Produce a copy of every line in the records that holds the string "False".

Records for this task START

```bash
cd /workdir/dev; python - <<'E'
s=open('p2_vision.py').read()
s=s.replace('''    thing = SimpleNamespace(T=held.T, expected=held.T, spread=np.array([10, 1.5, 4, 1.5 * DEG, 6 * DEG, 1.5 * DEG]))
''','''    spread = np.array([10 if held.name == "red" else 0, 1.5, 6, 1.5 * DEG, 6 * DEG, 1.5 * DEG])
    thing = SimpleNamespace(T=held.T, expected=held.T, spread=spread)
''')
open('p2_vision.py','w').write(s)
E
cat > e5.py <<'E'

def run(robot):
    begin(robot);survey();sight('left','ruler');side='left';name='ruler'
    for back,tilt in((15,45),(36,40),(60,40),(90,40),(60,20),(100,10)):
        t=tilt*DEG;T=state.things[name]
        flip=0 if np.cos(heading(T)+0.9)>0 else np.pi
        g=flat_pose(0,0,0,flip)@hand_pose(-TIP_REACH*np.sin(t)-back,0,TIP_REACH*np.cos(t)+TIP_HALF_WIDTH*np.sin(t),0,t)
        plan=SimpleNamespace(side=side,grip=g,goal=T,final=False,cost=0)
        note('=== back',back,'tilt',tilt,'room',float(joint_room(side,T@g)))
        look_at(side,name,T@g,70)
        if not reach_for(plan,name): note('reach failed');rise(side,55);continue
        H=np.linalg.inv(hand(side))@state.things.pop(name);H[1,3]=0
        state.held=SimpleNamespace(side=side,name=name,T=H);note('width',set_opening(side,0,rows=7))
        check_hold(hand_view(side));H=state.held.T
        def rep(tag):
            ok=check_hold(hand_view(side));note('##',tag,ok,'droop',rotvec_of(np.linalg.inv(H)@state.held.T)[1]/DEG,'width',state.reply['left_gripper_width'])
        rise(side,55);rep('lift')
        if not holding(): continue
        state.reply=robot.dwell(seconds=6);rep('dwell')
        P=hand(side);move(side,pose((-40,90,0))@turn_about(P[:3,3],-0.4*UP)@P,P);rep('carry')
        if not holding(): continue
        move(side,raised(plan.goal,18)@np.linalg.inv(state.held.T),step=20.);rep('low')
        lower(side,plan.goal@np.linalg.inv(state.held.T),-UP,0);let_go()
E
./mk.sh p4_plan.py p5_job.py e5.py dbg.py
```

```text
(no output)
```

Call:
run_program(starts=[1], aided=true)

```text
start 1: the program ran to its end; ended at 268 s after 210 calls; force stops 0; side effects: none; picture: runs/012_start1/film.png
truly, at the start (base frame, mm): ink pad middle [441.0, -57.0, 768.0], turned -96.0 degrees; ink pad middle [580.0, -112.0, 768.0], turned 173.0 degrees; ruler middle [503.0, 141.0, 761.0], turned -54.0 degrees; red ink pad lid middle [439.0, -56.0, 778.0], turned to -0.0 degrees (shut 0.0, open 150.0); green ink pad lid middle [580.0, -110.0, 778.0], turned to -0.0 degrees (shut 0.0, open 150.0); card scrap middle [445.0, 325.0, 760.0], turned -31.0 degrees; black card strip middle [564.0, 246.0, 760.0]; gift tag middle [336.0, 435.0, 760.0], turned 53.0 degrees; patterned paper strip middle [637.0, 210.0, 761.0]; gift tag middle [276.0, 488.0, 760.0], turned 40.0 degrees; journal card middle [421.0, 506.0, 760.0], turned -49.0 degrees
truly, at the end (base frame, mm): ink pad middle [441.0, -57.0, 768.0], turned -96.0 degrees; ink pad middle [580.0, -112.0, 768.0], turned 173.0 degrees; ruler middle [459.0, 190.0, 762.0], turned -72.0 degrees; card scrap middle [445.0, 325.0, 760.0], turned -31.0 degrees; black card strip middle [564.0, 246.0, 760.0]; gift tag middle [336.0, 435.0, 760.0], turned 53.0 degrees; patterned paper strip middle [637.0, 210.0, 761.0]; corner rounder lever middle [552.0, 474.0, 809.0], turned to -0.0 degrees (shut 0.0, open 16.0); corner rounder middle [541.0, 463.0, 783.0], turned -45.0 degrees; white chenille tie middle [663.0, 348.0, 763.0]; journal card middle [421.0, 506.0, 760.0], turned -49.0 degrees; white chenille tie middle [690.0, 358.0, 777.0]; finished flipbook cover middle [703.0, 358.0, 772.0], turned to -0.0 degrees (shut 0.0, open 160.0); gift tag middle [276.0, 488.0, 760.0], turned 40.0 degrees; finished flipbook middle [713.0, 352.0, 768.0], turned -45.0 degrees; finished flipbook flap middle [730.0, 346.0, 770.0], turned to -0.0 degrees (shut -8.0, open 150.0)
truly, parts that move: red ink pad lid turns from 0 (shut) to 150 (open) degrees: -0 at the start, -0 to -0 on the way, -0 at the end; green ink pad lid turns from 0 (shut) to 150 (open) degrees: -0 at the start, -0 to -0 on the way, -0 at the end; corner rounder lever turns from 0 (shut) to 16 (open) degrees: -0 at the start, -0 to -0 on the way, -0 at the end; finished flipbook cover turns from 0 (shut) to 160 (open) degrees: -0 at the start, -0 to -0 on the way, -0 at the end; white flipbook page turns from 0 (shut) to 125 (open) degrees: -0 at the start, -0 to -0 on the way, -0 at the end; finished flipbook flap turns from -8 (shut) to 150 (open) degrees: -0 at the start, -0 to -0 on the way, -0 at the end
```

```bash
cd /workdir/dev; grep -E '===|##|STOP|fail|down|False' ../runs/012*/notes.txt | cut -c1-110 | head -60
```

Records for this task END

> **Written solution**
        plan=SimpleNamespace(side=side,grip=g,goal=T,final=False,cost=0)
cd /workdir/dev; grep -E '===|##|STOP|fail|down|False' ../runs/012*/notes.txt | cut -c1-110 | head -60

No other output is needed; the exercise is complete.